- Born: Lydia Frances Polgreen 1975 (age 50–51) United States
- Education: St. John's College Columbia University
- Occupation: Journalist
- Notable credit(s): The Huffington Post The New York Times
- Spouse: Candace Feit

= Lydia Polgreen =

American journalist

Lydia Frances Polgreen (born 1975) is an American journalist. She was editorial director of NYT Global at The New York Times, and the West Africa bureau chief for the same publication, based in Dakar, Senegal, from 2005 to 2009. She also reported from India. She spent much of her early career in Johannesburg, South Africa where she was The New York Times South African Bureau Chief as well. She was editor-in-chief of HuffPost from 2016 to 2020, after which she spent about one year between 2021 and 2022 as the head of content for Gimlet Media. In 2022, after leaving Gimlet, she returned to The New York Times as an opinion columnist.

She has received many honors and awards, among them, the 2009 Livingston Award for Excellence in International Reporting and, in 2011, the Medal for Excellence from Columbia University.

==Education==
Polgreen graduated from St. John's College in 1997 and Columbia University Graduate School of Journalism in 2000.

== Career ==
She started working at The New York Times in 2002.

In 2006, she received a George Polk Award in Foreign Reporting from Long Island University for her coverage of ethnic violence in the Darfur region of Sudan.

In February 2008, she covered the Battle of N'Djamena in Chad. Some of her work in N’Djamena was illustrated by the French freelance photographer Benedicte Kurzen.

In April 2016, she became the editorial director of NYT Global for The New York Times. On December 6, 2016, she left The New York Times to succeed the founder of The Huffington Post, Arianna Huffington, as editor-in-chief.

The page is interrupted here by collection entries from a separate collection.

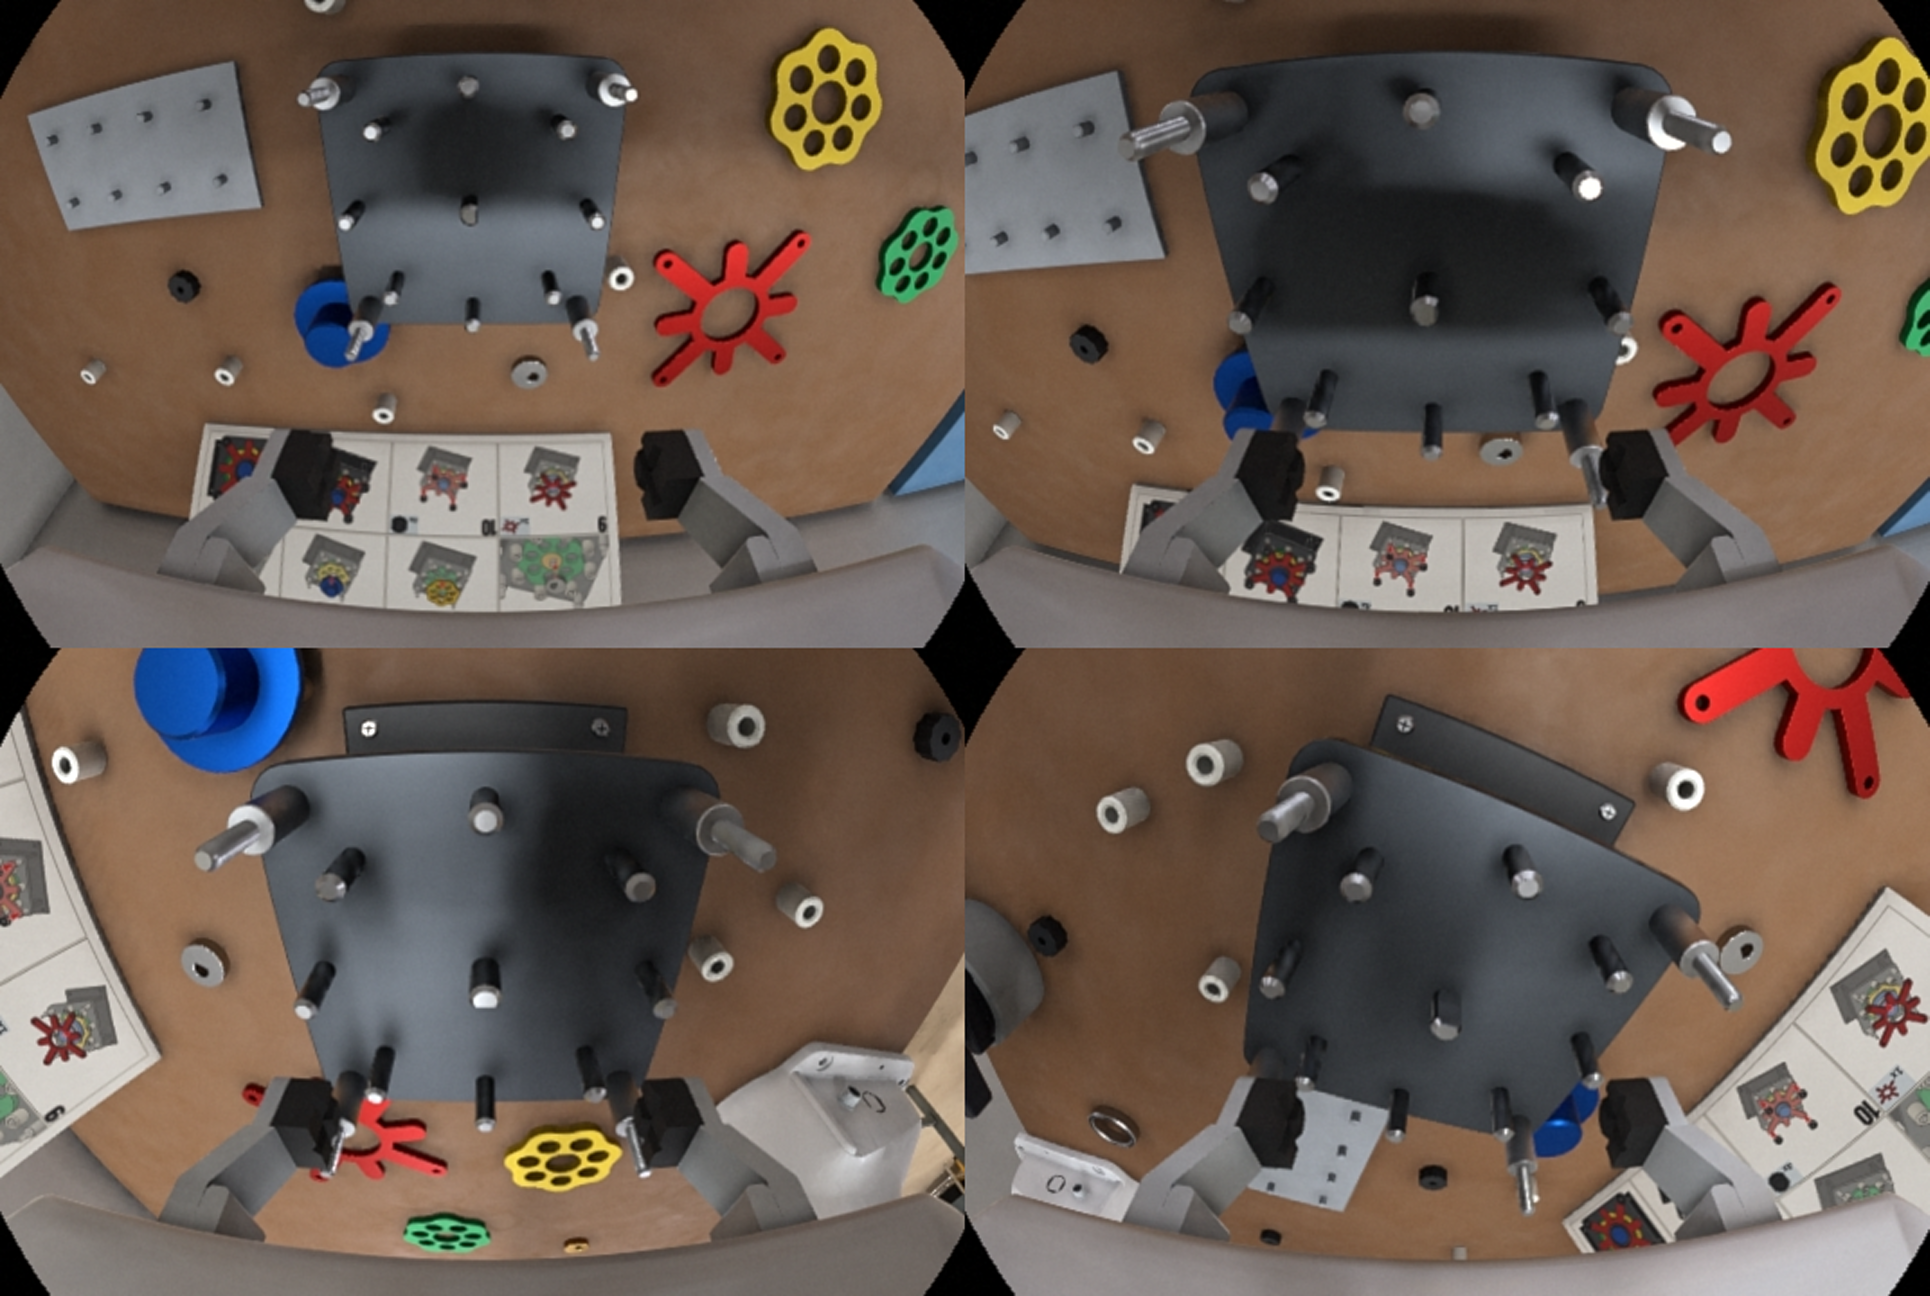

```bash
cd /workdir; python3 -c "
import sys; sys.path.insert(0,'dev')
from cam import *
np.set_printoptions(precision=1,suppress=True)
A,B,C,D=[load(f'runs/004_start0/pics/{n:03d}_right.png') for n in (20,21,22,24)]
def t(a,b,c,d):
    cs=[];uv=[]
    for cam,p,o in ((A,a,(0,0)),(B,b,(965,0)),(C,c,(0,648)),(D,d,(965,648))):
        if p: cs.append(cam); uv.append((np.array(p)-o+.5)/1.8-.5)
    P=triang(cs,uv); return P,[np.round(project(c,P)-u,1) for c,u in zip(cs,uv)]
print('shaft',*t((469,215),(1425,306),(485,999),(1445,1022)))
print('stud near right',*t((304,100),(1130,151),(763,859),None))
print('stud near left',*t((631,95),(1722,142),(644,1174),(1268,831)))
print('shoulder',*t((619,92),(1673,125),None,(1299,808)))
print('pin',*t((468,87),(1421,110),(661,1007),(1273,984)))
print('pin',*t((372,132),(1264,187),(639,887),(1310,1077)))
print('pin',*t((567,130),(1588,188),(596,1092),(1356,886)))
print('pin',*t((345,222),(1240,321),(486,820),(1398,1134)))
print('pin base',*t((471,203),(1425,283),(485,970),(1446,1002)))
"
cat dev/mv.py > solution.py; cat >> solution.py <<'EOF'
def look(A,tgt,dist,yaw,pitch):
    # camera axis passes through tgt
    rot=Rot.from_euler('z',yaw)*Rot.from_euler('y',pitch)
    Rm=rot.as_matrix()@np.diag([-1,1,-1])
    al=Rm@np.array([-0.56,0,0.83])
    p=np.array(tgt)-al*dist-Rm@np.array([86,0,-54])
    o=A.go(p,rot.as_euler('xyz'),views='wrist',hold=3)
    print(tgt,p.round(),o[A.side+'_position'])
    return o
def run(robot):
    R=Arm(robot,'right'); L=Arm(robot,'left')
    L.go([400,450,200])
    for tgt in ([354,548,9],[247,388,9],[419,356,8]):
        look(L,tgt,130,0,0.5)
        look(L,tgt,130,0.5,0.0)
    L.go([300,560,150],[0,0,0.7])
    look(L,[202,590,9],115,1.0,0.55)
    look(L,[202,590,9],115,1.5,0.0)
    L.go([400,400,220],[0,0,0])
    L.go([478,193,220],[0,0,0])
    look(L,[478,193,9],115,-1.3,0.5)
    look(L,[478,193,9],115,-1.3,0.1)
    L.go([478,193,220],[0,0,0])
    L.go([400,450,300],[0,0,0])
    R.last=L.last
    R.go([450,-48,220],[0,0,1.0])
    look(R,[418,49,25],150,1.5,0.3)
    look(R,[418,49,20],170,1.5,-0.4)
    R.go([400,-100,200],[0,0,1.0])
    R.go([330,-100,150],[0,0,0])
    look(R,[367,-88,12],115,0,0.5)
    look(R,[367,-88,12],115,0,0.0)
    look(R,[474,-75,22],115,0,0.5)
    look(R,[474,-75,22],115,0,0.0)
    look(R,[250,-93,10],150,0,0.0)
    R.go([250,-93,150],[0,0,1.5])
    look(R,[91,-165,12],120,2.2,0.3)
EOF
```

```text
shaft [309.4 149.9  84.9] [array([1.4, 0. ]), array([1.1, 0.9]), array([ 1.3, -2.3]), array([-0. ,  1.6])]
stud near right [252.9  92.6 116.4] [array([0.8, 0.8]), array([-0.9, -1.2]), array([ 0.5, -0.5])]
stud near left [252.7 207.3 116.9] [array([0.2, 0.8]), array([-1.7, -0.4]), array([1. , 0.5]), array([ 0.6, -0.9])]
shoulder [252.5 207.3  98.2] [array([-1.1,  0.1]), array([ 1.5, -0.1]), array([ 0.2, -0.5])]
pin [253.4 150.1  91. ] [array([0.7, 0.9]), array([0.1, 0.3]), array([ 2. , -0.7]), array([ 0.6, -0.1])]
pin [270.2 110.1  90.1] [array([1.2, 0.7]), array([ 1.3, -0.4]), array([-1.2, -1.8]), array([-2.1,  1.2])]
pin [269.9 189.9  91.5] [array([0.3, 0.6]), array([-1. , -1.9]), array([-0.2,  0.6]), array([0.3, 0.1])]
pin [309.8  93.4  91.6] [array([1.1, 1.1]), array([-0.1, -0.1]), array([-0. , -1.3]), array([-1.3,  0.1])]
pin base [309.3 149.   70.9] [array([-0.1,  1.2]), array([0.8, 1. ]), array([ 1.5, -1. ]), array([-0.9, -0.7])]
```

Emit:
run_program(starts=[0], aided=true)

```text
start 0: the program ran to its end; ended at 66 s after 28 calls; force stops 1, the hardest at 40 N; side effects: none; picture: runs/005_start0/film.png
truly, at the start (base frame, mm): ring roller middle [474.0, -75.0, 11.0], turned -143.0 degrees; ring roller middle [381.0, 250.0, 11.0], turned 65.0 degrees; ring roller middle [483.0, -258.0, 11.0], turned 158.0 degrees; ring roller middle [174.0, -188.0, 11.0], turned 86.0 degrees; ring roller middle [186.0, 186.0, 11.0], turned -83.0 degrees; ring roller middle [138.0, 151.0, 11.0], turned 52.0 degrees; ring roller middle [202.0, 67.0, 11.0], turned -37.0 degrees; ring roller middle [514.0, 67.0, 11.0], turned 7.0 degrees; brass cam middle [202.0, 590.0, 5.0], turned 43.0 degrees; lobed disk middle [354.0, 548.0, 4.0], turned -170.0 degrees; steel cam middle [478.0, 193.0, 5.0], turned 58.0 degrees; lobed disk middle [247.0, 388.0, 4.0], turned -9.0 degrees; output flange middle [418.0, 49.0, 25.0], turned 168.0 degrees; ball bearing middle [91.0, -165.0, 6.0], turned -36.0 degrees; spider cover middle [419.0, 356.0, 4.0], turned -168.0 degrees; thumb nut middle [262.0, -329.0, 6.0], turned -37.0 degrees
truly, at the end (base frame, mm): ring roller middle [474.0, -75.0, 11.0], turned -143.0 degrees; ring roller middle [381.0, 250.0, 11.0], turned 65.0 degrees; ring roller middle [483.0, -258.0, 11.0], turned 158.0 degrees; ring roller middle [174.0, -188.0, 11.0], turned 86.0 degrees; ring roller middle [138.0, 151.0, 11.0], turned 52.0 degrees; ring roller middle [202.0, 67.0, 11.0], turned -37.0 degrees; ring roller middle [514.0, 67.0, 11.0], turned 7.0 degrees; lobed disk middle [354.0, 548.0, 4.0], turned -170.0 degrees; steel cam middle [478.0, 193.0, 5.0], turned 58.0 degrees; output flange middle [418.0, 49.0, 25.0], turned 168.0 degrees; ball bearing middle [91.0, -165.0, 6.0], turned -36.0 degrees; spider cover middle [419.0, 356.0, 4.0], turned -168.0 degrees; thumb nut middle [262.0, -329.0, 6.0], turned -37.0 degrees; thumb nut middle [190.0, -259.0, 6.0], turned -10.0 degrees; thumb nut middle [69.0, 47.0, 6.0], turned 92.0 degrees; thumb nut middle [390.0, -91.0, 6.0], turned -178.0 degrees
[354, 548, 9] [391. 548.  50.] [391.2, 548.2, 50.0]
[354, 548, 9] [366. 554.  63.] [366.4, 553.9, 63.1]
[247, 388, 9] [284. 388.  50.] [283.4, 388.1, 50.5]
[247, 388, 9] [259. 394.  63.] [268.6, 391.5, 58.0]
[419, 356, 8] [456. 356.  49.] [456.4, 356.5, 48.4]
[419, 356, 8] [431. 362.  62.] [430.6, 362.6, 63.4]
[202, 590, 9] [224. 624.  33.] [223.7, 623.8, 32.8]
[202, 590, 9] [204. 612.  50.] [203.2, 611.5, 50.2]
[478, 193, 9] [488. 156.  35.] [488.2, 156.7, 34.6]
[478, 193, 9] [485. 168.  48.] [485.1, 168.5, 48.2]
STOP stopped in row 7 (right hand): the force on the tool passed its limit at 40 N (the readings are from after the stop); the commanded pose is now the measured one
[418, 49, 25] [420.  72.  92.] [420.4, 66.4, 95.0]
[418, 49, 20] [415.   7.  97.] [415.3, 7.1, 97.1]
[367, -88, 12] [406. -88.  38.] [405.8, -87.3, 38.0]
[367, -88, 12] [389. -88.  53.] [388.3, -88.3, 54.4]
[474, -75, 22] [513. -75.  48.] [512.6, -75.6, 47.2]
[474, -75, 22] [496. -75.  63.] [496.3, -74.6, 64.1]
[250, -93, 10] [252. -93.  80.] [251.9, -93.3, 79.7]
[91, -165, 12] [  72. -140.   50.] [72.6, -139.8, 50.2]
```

In 2021, she was named to Fast Company's Queer 50 list.

==Personal life==
Polgreen's mother is originally from Ethiopia, and her father was a white American.

Polgreen is married to Candace Feit, a documentary photographer. In November 2017, Polgreen was nominated to Out magazine's "OUT100" for 2017 in recognition of her work and visibility. She identifies as both Black and White; as American and African (she was born in America); as a woman; and as a lesbian.